Not quite as magical as Holiday Inn but more winningly focussed on Christmas. The technicolor VistaVision dance numbers are often mind boggling thanks to Vera-Ellen’s poise and skill, Edith Head’s vibrant costuming. Crosby and Kaye are a little creaky to modern eyes but the gals absorb all the focus with their effervescent star turns. The title number bookends the film… the first blast taking place in a bleak bombed out WWII holding point, the final bombastic revisit during a spectacular stage show where all the romantic misunderstandings are neatly straightened out to leave you with a mile wide smile and glow in your heart.
8
The Man Who Invented Christmas (2017)
Bharat Nalluri directs Dan Stevens, Morfydd Clark and Jonathan Pryce in this biographical fantasy where Charles Dickens, in desperate need of a hit, self publishes A Christmas Carol while being pursued by his imagined creations and his own past.

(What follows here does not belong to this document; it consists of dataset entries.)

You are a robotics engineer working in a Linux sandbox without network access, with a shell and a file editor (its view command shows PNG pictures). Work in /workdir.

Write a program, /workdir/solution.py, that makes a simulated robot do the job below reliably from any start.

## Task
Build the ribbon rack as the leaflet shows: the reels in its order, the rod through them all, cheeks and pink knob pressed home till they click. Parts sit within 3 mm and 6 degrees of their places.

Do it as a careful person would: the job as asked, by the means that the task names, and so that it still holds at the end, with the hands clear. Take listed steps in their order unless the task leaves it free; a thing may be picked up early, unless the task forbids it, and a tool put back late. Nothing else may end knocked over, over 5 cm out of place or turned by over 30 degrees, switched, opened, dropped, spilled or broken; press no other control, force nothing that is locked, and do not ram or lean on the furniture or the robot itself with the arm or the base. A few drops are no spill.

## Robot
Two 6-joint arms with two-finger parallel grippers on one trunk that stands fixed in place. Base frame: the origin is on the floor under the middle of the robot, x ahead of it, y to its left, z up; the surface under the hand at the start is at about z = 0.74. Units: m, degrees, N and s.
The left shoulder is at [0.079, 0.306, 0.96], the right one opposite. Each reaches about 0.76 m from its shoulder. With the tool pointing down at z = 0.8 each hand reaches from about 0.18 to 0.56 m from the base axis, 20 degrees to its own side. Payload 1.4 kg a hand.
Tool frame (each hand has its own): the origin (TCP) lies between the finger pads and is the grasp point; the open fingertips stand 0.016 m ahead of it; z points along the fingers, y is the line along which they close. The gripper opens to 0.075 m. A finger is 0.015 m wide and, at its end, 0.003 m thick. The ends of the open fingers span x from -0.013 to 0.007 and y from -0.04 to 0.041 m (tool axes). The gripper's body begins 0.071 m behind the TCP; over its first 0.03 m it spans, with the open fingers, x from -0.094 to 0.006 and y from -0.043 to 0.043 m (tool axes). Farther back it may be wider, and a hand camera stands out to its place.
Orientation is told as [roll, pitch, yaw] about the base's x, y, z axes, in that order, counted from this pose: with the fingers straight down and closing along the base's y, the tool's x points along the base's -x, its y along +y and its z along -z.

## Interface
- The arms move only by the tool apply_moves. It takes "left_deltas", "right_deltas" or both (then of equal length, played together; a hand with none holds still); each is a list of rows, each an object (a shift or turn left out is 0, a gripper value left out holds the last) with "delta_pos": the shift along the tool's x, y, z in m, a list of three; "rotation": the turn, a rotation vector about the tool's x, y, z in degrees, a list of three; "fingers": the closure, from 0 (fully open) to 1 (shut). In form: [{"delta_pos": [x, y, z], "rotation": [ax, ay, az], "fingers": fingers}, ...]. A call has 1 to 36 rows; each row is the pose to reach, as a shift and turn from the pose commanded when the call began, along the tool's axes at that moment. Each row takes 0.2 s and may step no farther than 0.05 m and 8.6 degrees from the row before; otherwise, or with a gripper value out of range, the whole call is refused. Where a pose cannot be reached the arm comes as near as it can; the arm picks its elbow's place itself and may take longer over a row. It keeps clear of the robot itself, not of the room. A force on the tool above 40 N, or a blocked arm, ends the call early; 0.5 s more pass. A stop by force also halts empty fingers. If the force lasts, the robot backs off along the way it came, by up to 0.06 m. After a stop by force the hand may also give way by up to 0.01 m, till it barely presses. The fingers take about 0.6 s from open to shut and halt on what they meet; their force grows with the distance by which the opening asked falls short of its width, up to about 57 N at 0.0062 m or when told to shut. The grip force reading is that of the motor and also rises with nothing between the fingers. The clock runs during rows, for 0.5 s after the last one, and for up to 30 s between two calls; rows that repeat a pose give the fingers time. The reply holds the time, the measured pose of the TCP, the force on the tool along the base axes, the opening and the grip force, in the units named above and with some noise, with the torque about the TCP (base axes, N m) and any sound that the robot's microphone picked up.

A nice solid bit of London Victoriana, a period as visually synonymous with Christmas as Post-War Small Town America. I’ve read a big biography on Dickens in the distant past and this rings pretty true with the man as presented there despite being a broad comic book fanfic account of his mid-career slump. The expansive cast is noticeably better than the material and there are few surprises. It hits it marks with enthusiasm and confidence even if very little else is achieved.